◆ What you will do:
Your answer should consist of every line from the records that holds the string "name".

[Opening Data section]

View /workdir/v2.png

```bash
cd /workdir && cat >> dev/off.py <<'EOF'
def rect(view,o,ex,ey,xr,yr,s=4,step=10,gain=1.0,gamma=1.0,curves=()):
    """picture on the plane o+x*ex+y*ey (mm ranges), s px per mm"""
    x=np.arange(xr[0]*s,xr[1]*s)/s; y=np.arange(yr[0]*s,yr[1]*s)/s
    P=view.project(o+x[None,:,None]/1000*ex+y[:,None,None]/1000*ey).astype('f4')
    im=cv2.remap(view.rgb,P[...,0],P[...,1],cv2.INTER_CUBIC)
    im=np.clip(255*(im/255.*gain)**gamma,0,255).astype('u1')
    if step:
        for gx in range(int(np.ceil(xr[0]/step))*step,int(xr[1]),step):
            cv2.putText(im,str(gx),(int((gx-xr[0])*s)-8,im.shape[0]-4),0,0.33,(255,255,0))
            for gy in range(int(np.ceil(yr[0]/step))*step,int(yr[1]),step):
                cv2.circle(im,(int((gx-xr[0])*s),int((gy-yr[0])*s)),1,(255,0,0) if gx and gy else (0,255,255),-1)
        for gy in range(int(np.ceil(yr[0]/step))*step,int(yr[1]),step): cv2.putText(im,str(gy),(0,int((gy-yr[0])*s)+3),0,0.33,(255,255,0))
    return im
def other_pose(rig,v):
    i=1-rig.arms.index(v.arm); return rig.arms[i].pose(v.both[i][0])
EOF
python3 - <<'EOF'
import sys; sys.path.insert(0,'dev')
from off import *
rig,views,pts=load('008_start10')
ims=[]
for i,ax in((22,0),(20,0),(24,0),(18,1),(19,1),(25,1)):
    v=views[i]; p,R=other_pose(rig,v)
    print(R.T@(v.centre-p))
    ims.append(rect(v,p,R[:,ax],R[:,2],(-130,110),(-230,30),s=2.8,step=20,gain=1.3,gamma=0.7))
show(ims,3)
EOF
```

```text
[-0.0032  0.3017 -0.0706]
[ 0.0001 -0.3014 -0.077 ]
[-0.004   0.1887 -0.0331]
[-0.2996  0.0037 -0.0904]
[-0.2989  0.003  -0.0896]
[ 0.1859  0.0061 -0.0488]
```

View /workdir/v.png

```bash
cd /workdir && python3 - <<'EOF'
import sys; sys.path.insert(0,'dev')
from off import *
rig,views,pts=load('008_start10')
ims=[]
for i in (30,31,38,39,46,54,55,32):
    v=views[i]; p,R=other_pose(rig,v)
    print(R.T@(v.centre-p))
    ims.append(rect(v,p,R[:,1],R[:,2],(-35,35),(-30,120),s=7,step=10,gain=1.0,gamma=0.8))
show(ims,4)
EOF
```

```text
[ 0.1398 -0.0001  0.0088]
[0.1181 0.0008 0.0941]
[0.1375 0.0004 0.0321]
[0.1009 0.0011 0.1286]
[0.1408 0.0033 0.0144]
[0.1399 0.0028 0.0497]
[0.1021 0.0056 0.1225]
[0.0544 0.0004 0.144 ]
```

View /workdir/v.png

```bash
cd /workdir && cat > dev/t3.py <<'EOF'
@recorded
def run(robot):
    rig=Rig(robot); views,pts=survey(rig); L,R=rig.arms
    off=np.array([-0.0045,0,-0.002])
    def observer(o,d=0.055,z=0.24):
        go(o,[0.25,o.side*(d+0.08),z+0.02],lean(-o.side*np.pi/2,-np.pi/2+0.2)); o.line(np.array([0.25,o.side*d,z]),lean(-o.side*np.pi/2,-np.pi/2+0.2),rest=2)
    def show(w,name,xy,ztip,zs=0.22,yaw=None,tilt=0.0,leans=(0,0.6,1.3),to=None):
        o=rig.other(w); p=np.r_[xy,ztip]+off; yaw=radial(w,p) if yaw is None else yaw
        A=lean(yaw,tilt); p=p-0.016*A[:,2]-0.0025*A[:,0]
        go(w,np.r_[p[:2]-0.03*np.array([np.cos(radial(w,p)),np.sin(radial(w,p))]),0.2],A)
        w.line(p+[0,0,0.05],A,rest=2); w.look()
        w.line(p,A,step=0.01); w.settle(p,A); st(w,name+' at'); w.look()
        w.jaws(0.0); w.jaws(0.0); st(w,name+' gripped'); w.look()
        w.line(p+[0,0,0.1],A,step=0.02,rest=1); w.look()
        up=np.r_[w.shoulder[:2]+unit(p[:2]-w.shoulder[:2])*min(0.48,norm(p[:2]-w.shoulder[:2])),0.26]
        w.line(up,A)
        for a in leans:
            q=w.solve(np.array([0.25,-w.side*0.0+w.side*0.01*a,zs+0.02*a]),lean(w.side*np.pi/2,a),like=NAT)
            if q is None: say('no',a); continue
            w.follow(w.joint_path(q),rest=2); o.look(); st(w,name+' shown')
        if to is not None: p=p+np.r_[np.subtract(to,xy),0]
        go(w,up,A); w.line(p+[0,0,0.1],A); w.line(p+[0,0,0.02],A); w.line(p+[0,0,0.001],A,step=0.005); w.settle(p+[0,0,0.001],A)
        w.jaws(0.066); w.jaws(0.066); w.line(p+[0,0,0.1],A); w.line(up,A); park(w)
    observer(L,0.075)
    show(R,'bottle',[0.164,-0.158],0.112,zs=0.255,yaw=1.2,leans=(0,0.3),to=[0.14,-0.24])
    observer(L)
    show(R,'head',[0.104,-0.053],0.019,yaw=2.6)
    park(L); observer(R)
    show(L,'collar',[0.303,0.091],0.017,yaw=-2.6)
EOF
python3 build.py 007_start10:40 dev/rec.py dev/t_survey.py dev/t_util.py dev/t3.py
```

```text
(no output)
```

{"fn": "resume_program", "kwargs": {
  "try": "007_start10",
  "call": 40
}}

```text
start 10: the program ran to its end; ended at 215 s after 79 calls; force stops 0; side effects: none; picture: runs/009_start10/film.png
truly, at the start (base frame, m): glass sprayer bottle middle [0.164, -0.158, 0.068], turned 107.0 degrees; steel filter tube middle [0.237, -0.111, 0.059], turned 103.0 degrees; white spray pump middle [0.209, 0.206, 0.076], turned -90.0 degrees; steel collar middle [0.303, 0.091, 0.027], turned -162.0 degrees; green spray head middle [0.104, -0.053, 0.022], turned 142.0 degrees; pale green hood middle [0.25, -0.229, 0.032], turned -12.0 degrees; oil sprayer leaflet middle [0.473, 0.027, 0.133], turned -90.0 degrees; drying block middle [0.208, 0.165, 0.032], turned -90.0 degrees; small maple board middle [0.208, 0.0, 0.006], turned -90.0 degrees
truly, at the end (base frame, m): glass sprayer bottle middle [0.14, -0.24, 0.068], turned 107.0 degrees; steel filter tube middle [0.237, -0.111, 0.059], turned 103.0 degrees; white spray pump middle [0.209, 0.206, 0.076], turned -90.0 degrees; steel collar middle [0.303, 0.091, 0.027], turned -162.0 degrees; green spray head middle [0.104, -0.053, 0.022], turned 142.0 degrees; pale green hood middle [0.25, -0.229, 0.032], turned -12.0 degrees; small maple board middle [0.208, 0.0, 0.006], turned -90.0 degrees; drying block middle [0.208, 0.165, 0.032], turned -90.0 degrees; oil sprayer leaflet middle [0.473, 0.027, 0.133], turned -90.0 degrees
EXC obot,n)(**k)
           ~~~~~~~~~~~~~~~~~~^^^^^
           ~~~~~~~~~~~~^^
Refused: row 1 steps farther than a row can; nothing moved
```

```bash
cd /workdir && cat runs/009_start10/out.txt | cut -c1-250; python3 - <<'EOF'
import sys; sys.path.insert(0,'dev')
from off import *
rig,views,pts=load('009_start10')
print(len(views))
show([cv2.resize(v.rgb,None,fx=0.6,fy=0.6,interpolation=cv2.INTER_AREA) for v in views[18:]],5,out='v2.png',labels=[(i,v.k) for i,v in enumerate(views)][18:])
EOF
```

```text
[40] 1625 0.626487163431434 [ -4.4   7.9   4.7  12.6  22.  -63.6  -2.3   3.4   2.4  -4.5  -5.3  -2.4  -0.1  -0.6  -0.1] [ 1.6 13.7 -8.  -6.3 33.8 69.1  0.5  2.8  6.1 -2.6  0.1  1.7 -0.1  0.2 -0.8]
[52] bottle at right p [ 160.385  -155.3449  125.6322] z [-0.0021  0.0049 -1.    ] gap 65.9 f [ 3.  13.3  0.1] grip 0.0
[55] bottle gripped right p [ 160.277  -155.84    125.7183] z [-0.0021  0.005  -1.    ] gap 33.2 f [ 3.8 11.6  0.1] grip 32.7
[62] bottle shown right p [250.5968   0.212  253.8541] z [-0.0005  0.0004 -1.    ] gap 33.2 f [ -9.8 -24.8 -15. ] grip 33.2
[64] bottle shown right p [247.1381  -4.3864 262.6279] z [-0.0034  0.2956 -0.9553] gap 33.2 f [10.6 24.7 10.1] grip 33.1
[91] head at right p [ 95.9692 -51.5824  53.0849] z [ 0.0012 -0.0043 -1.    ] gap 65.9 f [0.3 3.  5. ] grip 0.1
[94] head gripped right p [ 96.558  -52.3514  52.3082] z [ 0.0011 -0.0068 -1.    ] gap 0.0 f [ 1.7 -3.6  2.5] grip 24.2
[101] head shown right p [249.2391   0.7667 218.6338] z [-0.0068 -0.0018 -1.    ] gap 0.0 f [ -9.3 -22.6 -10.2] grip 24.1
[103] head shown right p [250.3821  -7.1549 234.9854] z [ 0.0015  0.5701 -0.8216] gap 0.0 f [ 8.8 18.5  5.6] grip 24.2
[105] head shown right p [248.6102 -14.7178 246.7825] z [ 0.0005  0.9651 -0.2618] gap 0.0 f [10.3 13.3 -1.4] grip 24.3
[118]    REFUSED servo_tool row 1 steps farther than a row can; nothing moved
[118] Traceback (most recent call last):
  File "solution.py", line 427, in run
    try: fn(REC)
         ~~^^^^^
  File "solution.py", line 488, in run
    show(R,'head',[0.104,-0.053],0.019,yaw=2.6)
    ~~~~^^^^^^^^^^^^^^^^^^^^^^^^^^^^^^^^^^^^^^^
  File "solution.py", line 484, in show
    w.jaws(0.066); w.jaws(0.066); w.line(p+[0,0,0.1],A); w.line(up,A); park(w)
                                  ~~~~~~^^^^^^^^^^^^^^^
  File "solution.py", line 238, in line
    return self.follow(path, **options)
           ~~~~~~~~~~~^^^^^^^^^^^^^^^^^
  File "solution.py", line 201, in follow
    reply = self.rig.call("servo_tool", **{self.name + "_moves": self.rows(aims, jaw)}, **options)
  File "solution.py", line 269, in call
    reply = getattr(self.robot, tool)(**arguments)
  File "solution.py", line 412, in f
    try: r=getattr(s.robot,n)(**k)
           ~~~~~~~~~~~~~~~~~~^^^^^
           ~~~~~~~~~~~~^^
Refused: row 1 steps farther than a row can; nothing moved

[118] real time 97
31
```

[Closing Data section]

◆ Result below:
    def show(w,name,xy,ztip,zs=0.22,yaw=None,tilt=0.0,leans=(0,0.6,1.3),to=None):
        w.line(p,A,step=0.01); w.settle(p,A); st(w,name+' at'); w.look()
        w.jaws(0.0); w.jaws(0.0); st(w,name+' gripped'); w.look()
            w.follow(w.joint_path(q),rest=2); o.look(); st(w,name+' shown')
    reply = self.rig.call("servo_tool", **{self.name + "_moves": self.rows(aims, jaw)}, **options)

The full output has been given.